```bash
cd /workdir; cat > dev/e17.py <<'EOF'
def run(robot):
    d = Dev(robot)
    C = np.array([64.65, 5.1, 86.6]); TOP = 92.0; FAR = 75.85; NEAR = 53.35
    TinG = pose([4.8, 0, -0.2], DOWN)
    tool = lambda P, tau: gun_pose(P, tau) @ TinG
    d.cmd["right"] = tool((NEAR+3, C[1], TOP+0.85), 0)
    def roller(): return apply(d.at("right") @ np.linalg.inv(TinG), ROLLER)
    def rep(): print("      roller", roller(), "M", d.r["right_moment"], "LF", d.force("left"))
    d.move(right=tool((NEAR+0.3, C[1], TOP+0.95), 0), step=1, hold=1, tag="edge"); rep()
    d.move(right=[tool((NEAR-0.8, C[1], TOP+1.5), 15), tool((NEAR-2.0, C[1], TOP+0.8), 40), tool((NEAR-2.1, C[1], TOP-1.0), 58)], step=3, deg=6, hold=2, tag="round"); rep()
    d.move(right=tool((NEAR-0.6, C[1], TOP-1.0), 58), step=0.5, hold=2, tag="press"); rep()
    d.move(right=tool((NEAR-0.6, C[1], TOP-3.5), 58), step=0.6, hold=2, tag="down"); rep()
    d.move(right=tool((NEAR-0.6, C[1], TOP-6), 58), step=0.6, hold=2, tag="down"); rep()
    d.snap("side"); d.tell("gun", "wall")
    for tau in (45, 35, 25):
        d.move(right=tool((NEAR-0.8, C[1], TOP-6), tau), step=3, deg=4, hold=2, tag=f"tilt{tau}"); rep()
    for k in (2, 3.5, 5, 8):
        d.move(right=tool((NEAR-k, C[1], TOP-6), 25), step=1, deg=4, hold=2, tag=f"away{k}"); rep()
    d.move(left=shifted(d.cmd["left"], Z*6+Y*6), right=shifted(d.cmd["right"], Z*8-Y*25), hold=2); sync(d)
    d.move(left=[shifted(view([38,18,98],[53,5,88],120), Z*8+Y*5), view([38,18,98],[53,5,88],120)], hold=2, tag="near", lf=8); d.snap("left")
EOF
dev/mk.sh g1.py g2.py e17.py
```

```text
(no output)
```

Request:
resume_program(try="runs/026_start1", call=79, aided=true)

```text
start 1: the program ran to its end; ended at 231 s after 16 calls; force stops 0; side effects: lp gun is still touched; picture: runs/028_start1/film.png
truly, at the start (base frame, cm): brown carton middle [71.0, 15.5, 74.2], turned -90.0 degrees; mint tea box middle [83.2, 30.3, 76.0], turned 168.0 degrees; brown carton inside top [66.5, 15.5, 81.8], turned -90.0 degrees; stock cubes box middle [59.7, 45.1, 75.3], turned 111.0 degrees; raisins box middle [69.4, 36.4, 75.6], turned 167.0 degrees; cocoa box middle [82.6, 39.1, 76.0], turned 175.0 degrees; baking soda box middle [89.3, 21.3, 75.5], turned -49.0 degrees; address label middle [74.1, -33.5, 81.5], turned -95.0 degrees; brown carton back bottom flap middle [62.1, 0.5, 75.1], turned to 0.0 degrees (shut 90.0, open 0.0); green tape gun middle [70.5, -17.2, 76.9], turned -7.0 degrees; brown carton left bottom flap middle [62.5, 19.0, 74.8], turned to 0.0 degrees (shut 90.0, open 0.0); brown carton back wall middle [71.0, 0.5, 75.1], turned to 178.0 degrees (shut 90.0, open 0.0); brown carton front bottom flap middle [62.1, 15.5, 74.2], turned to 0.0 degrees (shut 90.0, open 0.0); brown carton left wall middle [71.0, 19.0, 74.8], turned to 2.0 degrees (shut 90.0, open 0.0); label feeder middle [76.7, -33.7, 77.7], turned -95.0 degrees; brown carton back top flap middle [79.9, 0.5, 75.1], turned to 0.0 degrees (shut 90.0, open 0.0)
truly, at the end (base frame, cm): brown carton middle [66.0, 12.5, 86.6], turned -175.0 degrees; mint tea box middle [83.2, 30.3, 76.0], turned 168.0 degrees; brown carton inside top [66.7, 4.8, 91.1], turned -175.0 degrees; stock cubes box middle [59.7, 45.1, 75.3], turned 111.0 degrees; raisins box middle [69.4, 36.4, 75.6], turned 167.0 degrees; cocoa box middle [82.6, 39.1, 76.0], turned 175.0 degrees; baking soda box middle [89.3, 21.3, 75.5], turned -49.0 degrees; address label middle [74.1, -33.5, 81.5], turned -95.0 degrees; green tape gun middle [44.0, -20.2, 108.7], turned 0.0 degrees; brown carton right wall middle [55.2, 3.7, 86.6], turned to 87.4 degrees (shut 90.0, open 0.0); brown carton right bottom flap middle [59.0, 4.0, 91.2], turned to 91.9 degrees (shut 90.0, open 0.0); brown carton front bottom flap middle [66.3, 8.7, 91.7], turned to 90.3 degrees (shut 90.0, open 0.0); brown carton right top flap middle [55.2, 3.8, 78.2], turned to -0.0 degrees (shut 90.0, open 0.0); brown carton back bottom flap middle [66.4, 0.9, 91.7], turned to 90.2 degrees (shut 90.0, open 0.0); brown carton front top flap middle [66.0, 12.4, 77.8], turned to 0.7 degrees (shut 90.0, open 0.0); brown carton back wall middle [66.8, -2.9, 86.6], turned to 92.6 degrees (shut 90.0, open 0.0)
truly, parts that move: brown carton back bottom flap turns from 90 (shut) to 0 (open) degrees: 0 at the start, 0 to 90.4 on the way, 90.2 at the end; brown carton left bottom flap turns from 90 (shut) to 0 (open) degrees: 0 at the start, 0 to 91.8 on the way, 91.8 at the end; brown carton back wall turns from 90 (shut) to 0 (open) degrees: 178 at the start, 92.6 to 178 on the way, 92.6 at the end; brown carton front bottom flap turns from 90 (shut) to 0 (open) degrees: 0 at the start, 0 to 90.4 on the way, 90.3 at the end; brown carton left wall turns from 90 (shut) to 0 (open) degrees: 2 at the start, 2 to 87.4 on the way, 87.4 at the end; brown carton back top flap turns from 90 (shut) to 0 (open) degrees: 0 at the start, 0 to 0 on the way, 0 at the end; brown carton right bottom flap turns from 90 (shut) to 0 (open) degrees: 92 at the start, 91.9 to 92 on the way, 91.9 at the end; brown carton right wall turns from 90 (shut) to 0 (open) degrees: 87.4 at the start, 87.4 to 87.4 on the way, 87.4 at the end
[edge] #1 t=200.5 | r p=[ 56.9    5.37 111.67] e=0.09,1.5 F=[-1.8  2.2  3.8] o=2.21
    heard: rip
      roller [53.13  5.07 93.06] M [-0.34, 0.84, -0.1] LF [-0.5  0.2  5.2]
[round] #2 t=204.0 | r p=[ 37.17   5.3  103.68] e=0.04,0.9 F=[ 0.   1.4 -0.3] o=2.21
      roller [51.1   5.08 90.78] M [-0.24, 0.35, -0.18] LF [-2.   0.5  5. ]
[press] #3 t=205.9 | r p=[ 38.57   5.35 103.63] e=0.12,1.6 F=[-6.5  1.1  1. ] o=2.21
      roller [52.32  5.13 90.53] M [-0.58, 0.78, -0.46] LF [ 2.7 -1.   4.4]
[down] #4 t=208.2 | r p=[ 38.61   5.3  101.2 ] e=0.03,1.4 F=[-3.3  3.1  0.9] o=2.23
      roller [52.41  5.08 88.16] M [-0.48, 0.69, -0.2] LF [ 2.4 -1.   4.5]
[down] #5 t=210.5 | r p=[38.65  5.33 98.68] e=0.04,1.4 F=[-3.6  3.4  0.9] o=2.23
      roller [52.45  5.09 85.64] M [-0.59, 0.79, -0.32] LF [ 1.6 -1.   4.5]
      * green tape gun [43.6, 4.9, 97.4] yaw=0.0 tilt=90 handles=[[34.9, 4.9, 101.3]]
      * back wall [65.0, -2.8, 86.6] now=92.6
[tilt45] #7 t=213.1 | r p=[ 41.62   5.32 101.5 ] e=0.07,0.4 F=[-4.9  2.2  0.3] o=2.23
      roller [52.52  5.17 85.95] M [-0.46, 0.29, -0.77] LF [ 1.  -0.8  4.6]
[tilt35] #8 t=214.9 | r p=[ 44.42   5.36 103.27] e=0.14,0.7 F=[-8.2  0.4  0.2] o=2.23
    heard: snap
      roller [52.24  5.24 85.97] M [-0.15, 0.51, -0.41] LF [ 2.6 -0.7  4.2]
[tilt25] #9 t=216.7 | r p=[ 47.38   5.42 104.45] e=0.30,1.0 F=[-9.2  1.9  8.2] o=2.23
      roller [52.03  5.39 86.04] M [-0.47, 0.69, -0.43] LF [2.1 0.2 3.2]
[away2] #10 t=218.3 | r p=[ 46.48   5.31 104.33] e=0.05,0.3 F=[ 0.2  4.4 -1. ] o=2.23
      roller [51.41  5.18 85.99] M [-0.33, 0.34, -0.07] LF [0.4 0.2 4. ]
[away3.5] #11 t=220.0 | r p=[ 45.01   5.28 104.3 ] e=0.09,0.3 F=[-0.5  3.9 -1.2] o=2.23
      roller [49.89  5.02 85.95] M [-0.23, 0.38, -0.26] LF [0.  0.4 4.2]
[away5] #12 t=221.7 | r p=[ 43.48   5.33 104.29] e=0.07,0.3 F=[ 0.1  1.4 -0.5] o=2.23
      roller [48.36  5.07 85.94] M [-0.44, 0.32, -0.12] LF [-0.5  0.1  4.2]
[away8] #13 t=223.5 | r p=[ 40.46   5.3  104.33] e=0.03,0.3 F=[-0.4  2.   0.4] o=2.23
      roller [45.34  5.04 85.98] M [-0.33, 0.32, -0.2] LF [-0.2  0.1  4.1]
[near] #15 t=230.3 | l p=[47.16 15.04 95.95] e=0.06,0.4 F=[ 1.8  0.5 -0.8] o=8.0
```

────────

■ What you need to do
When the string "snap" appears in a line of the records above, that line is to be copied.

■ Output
    d.snap("side"); d.tell("gun", "wall")
    d.move(left=[shifted(view([38,18,98],[53,5,88],120), Z*8+Y*5), view([38,18,98],[53,5,88],120)], hold=2, tag="near", lf=8); d.snap("left")
    heard: snap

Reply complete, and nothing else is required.